Den ganzen Weg durch die kalte unfreundliche Stadt bin ich gelaufen,

sagt irgendjemand, niemand im besonderen. es hallt ein bisschen in den leeren raum. oder auch nicht. so leer ist er gar nicht, der raum.

unter dem mond, unter den sternen. an jeder ecke hab ich nach dir ausschau gehalten. ich war so sicher, dich irgendwo zu finden. obwohl du doch gar nicht da bist. oder vielleicht doch. was weiss ich schon.

im spiegel neben den bücherregalen etwas wie eine bewegung. verschwommen. kommt näher. tritt dann aus dem spiegel: in den raum.

das ist die wahrheit. unsere wege haben sich nicht gekreuzt. ich habe nicht deinen arm genommen. du hast nicht geweint. worüber auch?

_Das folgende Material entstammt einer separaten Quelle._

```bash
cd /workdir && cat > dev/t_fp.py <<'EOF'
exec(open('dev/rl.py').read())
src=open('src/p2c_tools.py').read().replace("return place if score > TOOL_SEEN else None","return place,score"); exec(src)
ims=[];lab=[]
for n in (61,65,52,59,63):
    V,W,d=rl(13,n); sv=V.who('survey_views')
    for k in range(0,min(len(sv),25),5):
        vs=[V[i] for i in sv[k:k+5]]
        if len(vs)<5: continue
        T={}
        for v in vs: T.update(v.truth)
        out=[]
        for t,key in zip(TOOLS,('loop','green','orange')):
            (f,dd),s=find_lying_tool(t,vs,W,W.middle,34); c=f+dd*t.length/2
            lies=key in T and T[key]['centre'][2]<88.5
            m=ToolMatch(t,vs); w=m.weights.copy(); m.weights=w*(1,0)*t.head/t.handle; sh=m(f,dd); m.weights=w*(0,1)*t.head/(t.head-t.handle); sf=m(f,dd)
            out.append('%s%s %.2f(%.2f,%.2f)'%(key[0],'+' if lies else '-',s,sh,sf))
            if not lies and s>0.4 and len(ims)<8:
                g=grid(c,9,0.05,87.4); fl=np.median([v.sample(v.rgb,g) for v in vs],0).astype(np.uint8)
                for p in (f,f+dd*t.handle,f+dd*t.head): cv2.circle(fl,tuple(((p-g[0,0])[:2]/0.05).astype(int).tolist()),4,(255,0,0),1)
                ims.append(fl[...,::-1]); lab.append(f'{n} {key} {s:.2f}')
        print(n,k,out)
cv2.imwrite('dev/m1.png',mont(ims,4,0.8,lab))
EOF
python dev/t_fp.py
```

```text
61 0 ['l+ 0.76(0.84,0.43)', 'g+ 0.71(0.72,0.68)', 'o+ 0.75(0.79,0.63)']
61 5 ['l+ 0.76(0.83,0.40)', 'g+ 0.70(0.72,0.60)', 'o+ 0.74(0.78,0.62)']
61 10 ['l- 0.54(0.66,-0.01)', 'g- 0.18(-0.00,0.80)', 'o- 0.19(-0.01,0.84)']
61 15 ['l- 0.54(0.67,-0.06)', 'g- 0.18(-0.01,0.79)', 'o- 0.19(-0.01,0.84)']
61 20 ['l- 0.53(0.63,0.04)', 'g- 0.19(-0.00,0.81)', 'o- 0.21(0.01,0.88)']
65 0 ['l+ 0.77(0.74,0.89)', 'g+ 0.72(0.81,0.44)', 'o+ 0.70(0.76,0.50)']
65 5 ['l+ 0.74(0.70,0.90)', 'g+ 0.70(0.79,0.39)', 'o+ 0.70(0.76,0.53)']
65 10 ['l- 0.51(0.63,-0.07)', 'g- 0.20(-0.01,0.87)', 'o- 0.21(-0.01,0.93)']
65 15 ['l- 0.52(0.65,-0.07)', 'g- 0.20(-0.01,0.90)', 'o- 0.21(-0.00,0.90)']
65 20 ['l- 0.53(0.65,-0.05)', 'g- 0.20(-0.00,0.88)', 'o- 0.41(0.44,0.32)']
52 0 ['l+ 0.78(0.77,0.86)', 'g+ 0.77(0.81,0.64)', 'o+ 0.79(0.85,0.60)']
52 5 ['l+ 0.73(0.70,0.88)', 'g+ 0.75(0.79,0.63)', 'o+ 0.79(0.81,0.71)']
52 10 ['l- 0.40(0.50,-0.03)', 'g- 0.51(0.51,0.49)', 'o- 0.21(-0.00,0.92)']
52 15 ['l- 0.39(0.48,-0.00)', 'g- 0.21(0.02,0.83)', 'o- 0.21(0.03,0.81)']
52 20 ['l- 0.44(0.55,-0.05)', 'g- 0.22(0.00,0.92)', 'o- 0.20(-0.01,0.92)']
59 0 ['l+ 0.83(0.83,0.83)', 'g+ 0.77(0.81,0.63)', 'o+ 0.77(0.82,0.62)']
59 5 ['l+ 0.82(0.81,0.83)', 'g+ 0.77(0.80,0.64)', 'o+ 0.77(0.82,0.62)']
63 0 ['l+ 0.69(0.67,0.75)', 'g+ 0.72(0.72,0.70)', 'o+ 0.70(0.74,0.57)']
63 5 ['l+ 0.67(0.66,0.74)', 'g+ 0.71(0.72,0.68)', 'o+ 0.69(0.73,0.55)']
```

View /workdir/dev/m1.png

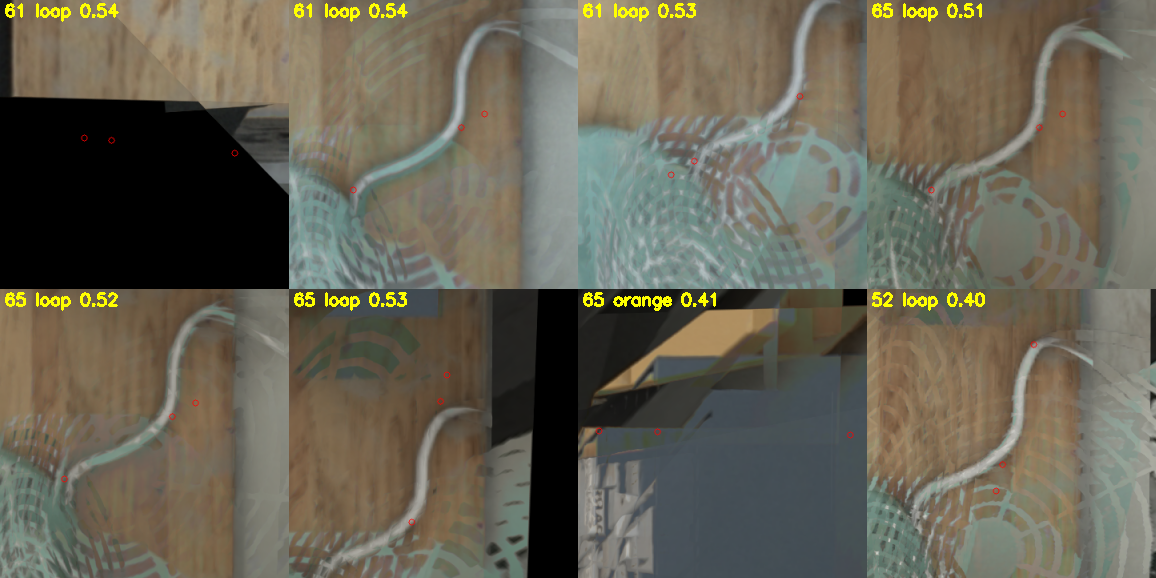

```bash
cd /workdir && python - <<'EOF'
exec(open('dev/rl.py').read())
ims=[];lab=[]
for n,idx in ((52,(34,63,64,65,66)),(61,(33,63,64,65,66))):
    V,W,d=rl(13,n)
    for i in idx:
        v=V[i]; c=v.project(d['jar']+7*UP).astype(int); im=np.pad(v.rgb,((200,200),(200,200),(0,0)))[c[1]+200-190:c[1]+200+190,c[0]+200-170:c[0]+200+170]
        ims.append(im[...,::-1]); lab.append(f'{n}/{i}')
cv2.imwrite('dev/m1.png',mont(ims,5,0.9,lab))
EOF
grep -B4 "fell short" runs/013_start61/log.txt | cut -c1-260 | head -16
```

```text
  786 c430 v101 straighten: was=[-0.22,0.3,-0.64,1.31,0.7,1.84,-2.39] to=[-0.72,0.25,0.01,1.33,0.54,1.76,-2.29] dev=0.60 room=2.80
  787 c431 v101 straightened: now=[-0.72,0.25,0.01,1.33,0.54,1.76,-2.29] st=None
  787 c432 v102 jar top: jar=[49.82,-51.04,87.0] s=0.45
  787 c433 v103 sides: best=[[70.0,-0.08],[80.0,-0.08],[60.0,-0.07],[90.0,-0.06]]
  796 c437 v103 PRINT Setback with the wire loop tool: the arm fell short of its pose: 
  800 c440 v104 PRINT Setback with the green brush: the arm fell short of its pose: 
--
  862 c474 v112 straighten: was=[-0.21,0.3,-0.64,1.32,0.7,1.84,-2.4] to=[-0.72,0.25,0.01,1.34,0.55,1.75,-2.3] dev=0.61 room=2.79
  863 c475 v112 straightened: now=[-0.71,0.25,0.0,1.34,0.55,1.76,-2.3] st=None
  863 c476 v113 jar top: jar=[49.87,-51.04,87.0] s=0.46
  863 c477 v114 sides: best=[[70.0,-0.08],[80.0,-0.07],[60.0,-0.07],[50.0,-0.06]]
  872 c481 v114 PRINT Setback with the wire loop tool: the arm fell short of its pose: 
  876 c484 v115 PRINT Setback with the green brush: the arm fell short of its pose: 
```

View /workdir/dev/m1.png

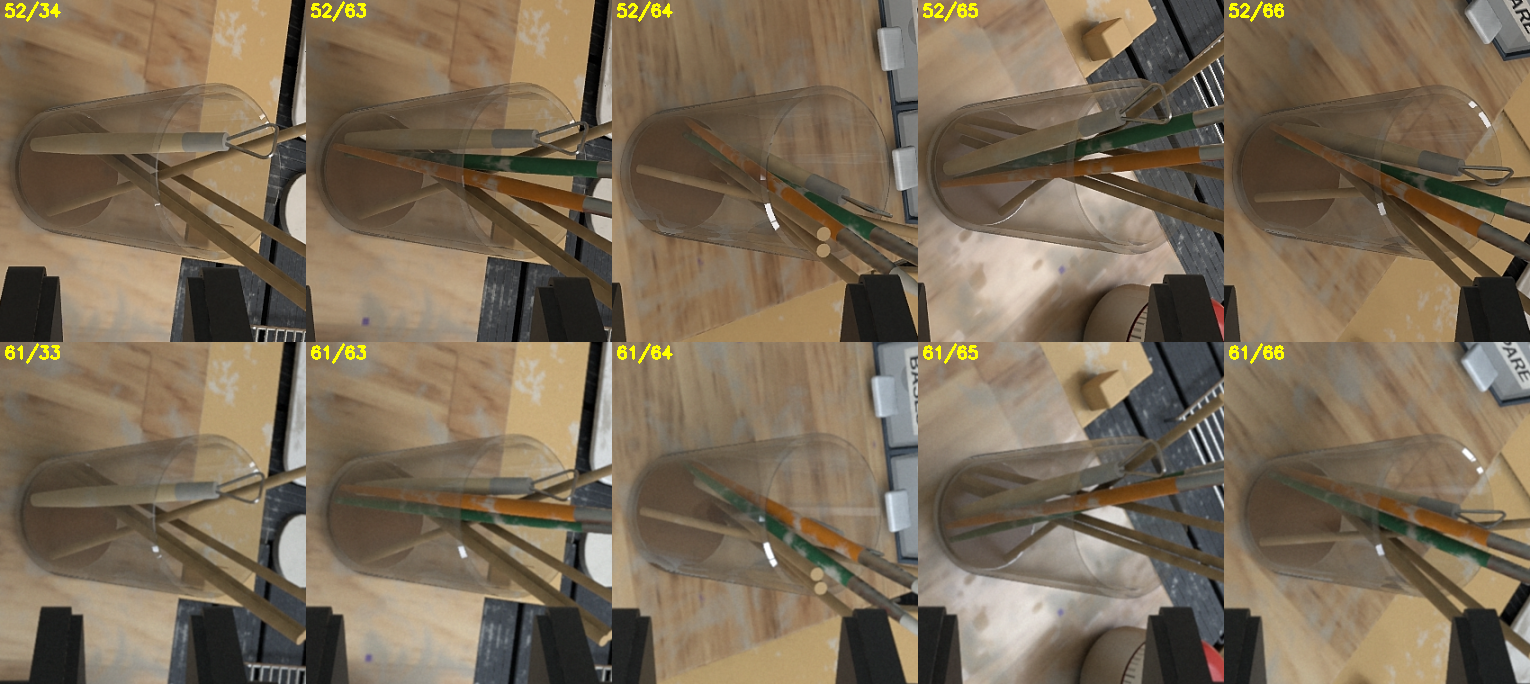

ein paar schritte nur durch den raum auf die terrasse. draußen ist es wärmer als drinnen. auch ein traumkörper genießt die wärme nach einer eiskalten nachtwanderung.

obwohl niemand in der nähe zu sein scheint, steht eine schönkühle flasche chardonnay auf dem tisch. zwei gläser.

wen erwarten wir denn noch?

die villa antwortet nicht, und sonst auch niemand. eine hand, ein glas. goldener herbst füllt den mund. es bleibt still. nur das meer, da unten, und ein windhauch in den olivenbäumen.

du kannst gar nicht gelächelt haben, als wir uns getroffen haben. wir haben uns doch gar nicht getroffen. deshalb hast du mich auch nicht auf ein glas wein eingeladen. deshalb kann der wein auch nicht so schlecht gewesen sein, dass wir stattdessen bier bestellt haben.

und ich habe nie deine finger betrachtet, wie sie um das bierglas streichen. und nicht die härchen auf deinen armen gezählt.

und ich habe auch ganz bestimmt nicht blöde an der zigarettenschachtel gespielt, bis nur mehr ein halber zentimeter dazwischen war. zwischen deinen und meinen händen. gleich neben der kerze. das kann ich gar nicht getan haben. weil wir gar nicht da waren.

eine möwe kreist und läßt sich dann fallen, aufs meer zu, hat sie den fisch erwischt oder ist das nur ein schatten? schatten. unter dem sonnenschirm ein liegestuhl. das weinglas leicht ans brustbein gedrückt. ein lichtstrahl verfängt sich darin.

du hast mir nicht von ihr erzählt, wie sie dir fehlt. nicht heute nacht. du hast den kopf nicht in den nacken gelegt und eine rotzige bemerkung über die 70erjahre kassettendecke gemacht, damit das feuchte in deinen augen nicht überlaufen kann. ganz bestimmt nicht. wir haben uns doch gar nicht getroffen.

ich habe nicht an dir vorbei geschaut auf die tristen gestalten an der bar. auch nicht auf die ergrauten trockenblumen an der wand. ich habe nicht an dir vorbeigeschaut aus angst, dass meine augen zuviel erzählen. selbst wenn wir uns getroffen hätten, hätte ich das nie getan. ich weiss doch ganz genau dass augen nicht reden.

zigarette. rauch. tief dort wo alles leer ist. gut. gut zum goldgeschmack. die möwe schreit. die oder eine andere.

du hast nicht den kopf sinken lassen und die hand davor gelegt als schatten. ich hab nicht meine hand auf deinen arm gelegt und darüber nachgedacht, was ich jetzt sagen soll. ich habe nicht hilflos wütend gedacht, dass jede andere genau wüsste, was jetzt zu sagen ist. du hast nicht tief geatmet. und du hast nicht gesagt "komm lass uns gehen".

augen geschlossen. bunte schatten. wein läuft über, angenehm kühler tropfen auf der haut. ungerauchter zigarettenrauch steigt nach oben. ins nichts.

wir sind nicht still nebeneinander her gelaufen, in dicken daunenjacken, unter dem dezembermond. nicht bis zu dieser kreuzung. du hast nicht deinen arm um mich gelegt zum abschied. da war kein warmer hauch an meiner stirn, 3 kostbare atemzüge lang. du hast nicht in mein ohr geflüstert: "danke". du bist nicht gegangen. nicht ohne dich noch einmal umzudrehen.

noch ein mundvoll sonnengelb.glas klirrt über die brüstung. arme verschränkt, als wäre es kalt. es ist nicht kalt. hier draußen nicht.